I recently purchased one (It's not yet shipped, though) and I was wondering if it would.

If not, I'll get Final Cut Express (If that will run...), but will it run Studio 2 as I would rather get the Pro version because it would me more useful to become familiar with, seeing as though I would like to one day have a career in that field of work...
 

BlakTornado

Guest
Original poster
Apr 24, 2007
944
0
Washington, OH
it should run with the exception of color not sure about that, but i would recommend upping the RAM to 2 gigs if not more. Did you get the stock video card?

Yeah. I'm not sure if they offer a different video card. But I will be upgrading my RAM after I buy (And can afford). I just don't want to spend another £150 on buying 2GB Apple RAM when I could get 4GB crucial for the same price.

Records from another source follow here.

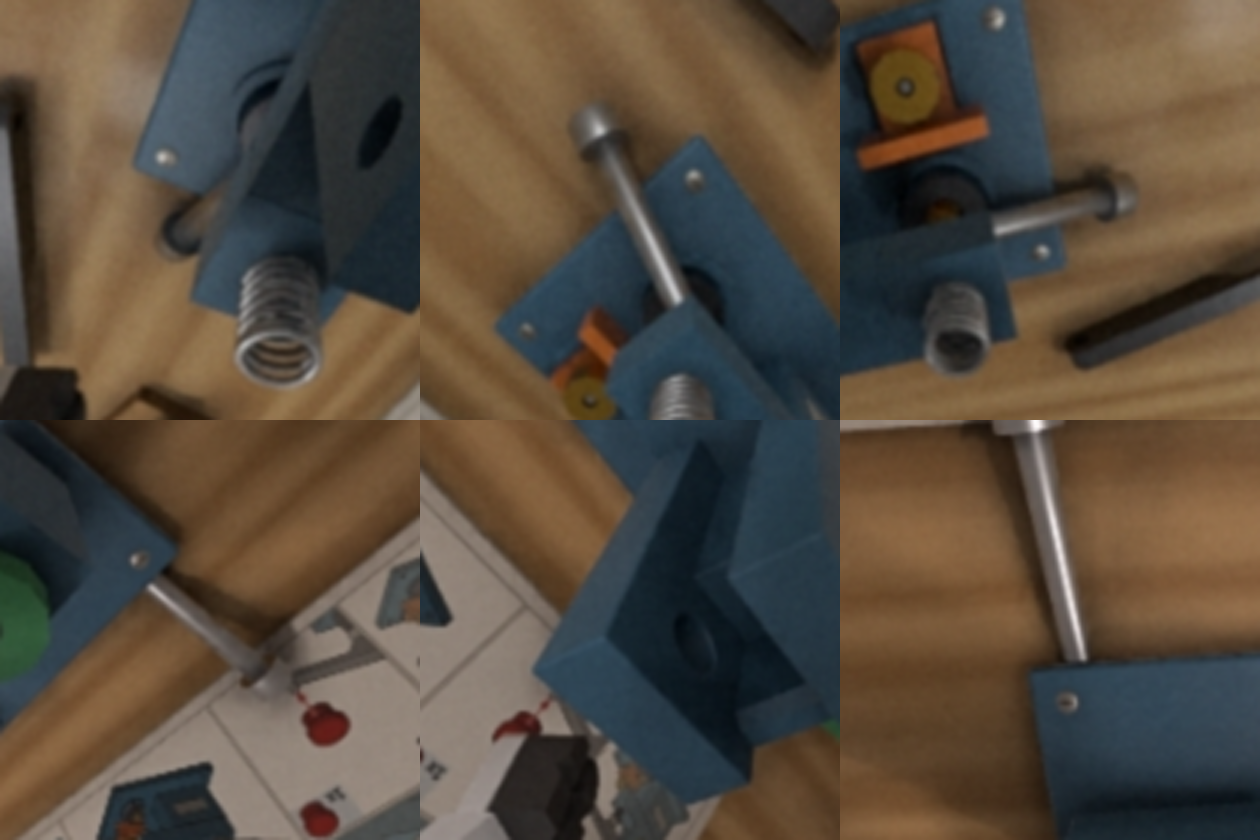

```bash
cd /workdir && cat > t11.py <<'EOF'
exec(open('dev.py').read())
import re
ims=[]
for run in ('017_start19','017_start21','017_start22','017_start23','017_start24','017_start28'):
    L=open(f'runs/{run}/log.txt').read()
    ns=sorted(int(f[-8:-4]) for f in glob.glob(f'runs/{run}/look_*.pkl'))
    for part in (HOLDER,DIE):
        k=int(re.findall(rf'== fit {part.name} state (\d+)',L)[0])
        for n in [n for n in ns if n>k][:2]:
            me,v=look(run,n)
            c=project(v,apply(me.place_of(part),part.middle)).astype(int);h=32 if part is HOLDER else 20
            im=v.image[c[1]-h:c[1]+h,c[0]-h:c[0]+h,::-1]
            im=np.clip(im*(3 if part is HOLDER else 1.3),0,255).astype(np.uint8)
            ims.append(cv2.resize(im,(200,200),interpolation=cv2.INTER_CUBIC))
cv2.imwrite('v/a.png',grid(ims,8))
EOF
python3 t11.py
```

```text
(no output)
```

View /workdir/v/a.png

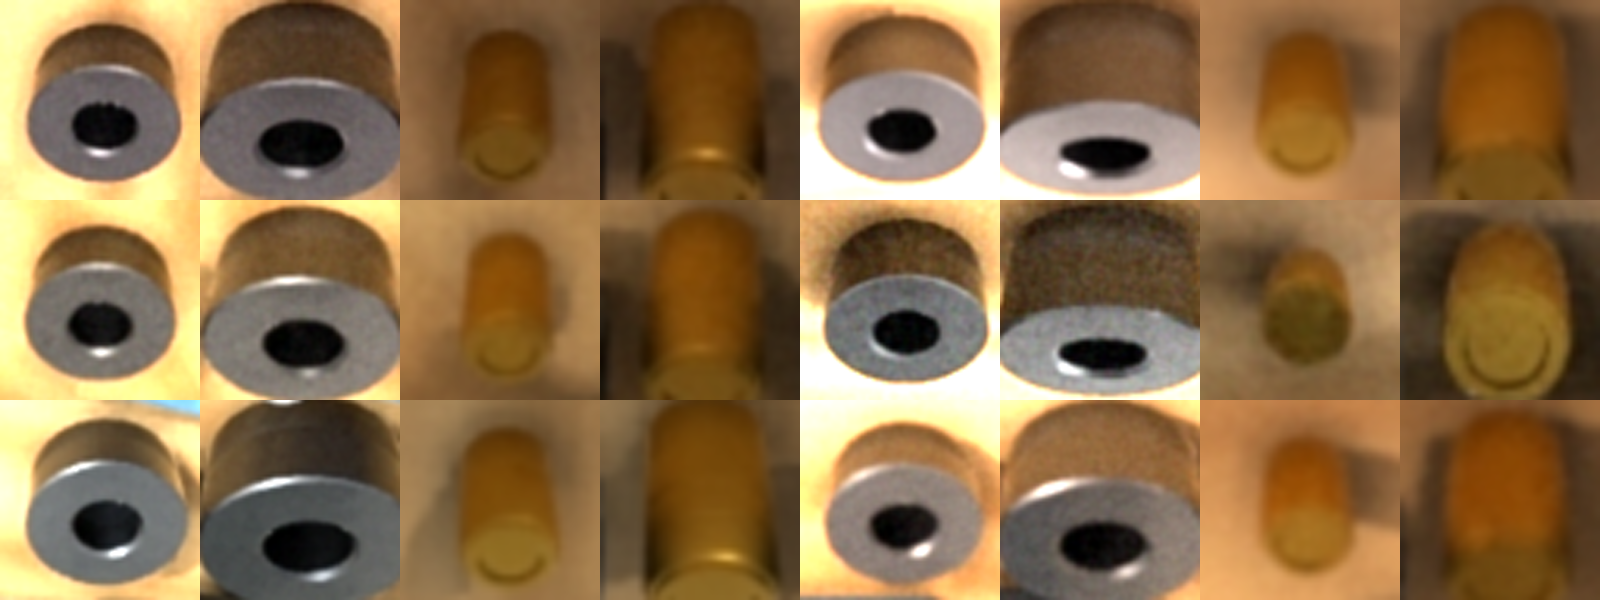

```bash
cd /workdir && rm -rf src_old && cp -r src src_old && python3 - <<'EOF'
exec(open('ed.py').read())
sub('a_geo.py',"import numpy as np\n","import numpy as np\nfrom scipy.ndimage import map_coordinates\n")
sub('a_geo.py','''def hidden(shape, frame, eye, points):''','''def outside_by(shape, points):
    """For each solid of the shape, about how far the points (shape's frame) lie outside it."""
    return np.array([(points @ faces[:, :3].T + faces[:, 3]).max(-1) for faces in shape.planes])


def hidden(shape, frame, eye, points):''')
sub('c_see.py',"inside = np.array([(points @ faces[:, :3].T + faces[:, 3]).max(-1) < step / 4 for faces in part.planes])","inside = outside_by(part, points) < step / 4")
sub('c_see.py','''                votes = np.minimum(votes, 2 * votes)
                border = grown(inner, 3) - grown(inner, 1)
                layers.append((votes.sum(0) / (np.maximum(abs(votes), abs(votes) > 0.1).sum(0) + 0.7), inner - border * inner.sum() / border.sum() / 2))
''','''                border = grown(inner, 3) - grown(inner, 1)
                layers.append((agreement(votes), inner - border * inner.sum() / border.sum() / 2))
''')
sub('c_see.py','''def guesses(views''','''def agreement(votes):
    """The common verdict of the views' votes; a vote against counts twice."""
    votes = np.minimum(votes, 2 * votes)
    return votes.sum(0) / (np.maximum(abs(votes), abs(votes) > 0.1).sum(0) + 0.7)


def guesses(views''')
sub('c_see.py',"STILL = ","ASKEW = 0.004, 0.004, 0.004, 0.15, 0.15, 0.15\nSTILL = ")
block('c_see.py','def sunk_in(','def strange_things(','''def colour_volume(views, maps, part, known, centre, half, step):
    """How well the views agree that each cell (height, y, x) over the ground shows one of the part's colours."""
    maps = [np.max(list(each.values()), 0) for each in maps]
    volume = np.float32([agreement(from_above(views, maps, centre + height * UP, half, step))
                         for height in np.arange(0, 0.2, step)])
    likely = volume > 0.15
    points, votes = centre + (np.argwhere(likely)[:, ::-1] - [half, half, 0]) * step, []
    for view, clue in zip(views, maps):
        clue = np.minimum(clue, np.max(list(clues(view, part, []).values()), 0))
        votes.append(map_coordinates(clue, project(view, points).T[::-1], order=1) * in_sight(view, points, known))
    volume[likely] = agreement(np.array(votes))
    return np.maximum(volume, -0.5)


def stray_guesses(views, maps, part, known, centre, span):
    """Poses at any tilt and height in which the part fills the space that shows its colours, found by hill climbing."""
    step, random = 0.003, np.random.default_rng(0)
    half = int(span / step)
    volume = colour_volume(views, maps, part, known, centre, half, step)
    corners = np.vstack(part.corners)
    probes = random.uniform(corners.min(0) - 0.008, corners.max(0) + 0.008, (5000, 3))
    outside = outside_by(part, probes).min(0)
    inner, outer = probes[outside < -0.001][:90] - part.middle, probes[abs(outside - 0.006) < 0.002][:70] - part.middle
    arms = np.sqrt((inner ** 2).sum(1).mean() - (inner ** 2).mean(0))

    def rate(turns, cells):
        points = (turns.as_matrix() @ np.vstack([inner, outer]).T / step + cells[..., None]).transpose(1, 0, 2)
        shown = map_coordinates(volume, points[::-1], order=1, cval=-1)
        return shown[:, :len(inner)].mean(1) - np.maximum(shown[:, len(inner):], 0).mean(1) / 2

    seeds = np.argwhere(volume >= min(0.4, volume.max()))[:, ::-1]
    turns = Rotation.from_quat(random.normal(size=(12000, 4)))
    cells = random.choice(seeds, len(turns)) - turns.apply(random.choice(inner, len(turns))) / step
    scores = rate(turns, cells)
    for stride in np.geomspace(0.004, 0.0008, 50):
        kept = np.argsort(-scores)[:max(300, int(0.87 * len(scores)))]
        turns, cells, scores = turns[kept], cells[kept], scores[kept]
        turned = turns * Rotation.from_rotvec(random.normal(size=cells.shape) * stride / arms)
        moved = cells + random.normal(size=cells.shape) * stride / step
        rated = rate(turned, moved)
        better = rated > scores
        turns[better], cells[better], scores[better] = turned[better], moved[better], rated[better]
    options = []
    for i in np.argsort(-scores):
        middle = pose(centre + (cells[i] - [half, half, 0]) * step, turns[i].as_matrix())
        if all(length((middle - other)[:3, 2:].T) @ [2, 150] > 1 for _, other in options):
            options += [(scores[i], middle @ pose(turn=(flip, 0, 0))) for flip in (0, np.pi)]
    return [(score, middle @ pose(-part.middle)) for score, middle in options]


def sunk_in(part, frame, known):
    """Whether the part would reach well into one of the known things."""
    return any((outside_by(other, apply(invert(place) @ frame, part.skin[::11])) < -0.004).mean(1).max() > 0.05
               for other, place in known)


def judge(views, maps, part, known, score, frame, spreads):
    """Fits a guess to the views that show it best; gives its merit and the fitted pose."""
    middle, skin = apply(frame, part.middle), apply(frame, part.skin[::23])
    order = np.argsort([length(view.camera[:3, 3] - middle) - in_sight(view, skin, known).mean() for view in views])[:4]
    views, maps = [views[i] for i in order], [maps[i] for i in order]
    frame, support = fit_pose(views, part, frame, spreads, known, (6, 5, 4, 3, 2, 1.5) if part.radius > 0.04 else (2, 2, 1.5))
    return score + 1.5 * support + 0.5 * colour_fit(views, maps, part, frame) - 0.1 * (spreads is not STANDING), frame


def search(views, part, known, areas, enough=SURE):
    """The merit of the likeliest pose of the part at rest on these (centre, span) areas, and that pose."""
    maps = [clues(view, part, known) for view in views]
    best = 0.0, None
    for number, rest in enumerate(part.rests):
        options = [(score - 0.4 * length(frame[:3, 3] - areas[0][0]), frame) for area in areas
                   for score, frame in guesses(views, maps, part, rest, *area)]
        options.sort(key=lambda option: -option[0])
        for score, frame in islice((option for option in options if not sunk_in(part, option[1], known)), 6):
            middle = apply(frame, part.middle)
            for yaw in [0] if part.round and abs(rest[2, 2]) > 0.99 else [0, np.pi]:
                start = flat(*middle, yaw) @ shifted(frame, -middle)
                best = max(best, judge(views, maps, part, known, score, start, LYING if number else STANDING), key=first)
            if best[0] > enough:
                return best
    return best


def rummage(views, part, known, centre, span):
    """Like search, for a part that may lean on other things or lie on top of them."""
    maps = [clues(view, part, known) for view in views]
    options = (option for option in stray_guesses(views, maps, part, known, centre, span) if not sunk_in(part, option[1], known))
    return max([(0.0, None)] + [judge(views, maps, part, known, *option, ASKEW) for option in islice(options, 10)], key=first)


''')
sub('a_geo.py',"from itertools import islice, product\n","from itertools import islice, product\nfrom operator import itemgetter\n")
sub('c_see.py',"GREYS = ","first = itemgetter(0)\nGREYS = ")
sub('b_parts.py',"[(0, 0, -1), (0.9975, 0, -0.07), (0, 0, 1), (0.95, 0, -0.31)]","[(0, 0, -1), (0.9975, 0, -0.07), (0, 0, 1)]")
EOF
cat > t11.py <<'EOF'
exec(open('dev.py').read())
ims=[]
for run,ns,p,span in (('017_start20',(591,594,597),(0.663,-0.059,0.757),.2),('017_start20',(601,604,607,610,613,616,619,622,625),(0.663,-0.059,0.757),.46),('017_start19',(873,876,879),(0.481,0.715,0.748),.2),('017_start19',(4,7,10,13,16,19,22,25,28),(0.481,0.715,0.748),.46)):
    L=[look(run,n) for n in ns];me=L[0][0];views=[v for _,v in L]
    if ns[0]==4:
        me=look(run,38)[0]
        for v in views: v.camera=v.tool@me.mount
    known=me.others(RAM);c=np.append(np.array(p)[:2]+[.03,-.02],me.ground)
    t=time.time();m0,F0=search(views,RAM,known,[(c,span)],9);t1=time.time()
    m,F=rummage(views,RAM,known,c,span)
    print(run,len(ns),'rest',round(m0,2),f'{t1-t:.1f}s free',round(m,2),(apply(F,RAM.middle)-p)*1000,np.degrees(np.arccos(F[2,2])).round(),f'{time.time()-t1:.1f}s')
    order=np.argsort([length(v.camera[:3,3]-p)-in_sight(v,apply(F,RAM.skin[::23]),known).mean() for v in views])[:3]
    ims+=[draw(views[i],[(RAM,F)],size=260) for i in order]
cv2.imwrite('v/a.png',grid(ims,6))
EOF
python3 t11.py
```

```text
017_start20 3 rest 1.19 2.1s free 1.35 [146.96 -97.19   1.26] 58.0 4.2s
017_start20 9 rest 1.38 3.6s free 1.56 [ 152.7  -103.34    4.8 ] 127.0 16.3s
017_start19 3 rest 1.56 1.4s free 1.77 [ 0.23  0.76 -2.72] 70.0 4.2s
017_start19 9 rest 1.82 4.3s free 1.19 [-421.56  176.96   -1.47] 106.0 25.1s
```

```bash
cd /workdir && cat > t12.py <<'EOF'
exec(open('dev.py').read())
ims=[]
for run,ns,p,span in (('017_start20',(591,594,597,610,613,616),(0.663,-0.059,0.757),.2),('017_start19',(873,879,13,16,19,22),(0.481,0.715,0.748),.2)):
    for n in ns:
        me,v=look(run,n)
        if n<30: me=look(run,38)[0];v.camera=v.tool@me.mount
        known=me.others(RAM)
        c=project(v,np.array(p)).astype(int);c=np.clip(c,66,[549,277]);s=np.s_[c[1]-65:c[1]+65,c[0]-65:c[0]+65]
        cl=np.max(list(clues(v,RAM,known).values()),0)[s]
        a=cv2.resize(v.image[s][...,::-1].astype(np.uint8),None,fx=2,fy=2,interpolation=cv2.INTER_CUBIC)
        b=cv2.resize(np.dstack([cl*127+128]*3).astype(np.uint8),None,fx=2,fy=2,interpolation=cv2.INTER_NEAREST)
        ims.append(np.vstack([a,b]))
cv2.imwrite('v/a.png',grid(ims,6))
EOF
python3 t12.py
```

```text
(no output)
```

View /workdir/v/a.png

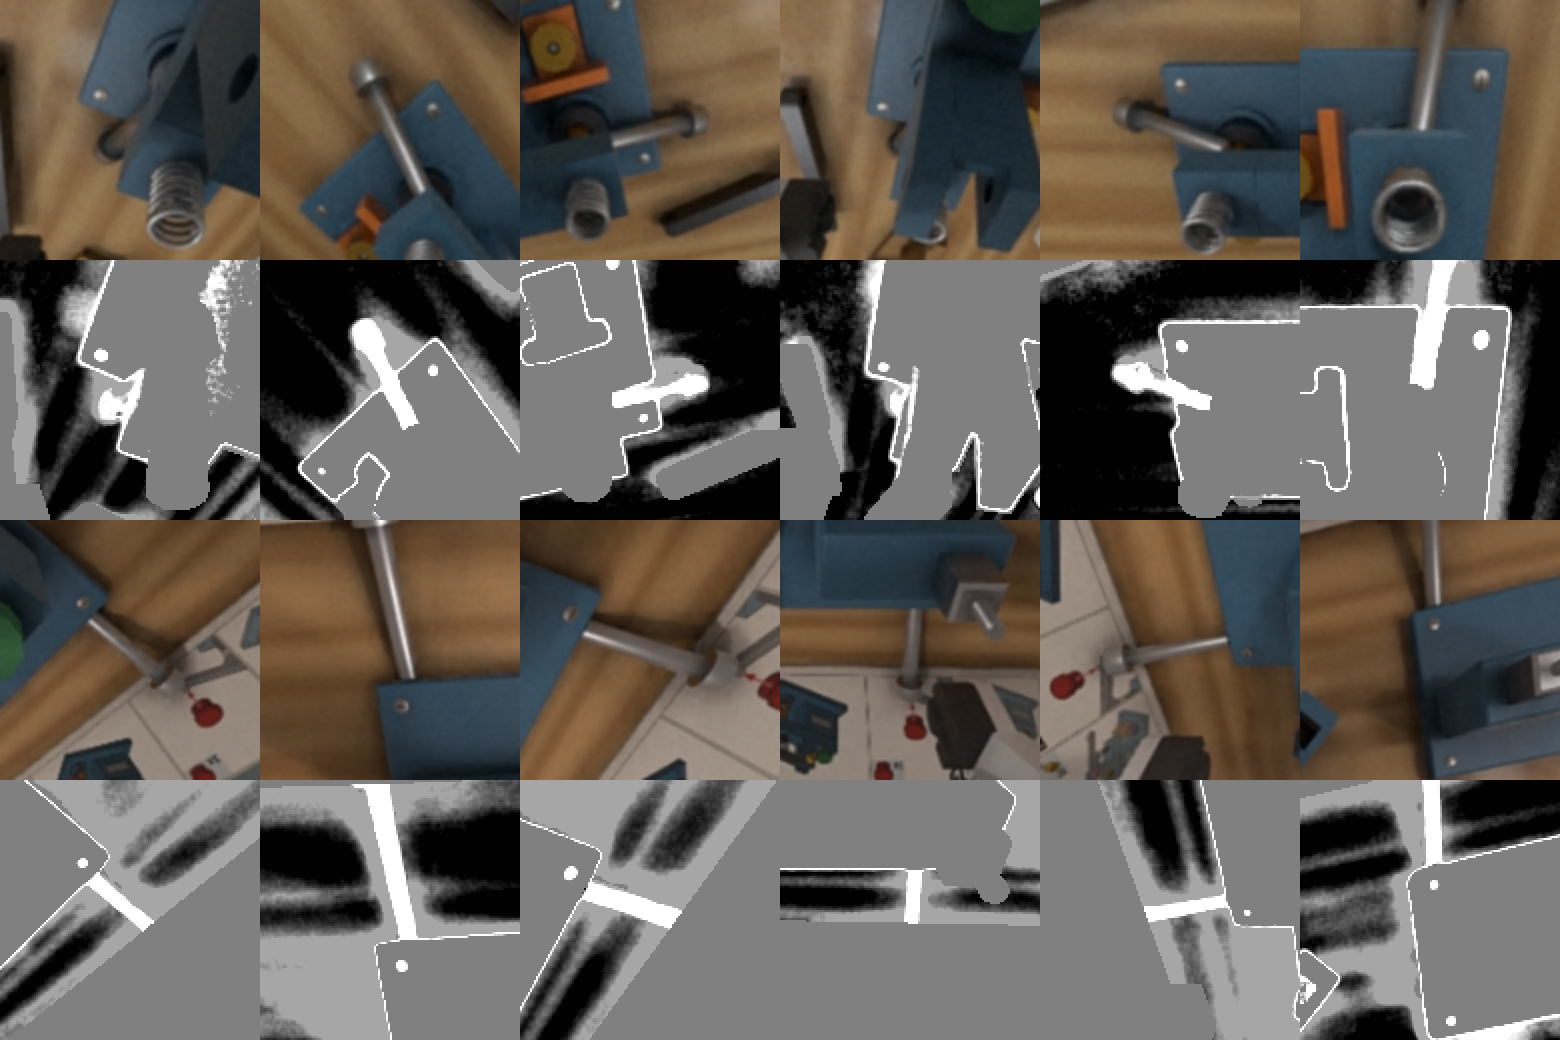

I looked but there was no mention of the newest video card from the 2.4ghz 20" iMac... or the other new C2D iMacs (Not sure about the 2.8Ghz 24" - never looked into it)

Thanks for your help
 

Audioslave

macrumors newbie
Aug 29, 2007
14
0
It will run fine! I use Final Cut Pro on my 1,67 ghz Powerbook G4, so the iMac should have no problem with it. Im actually getting a new iMac 24" for HD-editing. Of course the Mac Pro would be better, but I dont have the $ right now. Not sure about Motion and Color, but if you dont plan on rendering the next Matrix the iMac is powerful enough for that too. Just check the recommended configurations.
 

prs986

macrumors regular
Aug 16, 2007
105
1
Central CA, USA
It will run like butter on the new iMacs! Even Motion and Color. I have the new 20" iMac but dont have FC Studio 2 but have used it on the iMacs at the :apple: store. I would recomend upgrading to 3 gigs of ram. That seems to be the sweet spot for the new iMacs. You can upgrade to 4 gigs but it's not that big of an increase in performance. But the more ram the better! Especially for programs like Motion and Color which are processor and RAM intensive.
 

divedude

macrumors member
Mar 25, 2007
70
0
The specs say to run COLOR, a 24" iMac with Intel Core Duo is required. I had a private demo at the Apple store today to make sure the 24" would handle my HD video. I was impressed with the layers it could handle, including MOTION. All played in real time on a 2.4 CPU with 3 GB of memory. I plan to order the 2.8 and up it to 4GB of memory.

http://www.apple.com/finalcutstudio/specs.html
 

prs986

macrumors regular
Aug 16, 2007
105
1
Central CA, USA
The specs say to run COLOR, a 24" iMac with Intel Core Duo is required. I had a private demo at the Apple store today to make sure the 24" would handle my HD video. I was impressed with the layers it could handle, including MOTION. All played in real time on a 2.4 CPU with 3 GB of memory. I plan to order the 2.8 and up it to 4GB of memory.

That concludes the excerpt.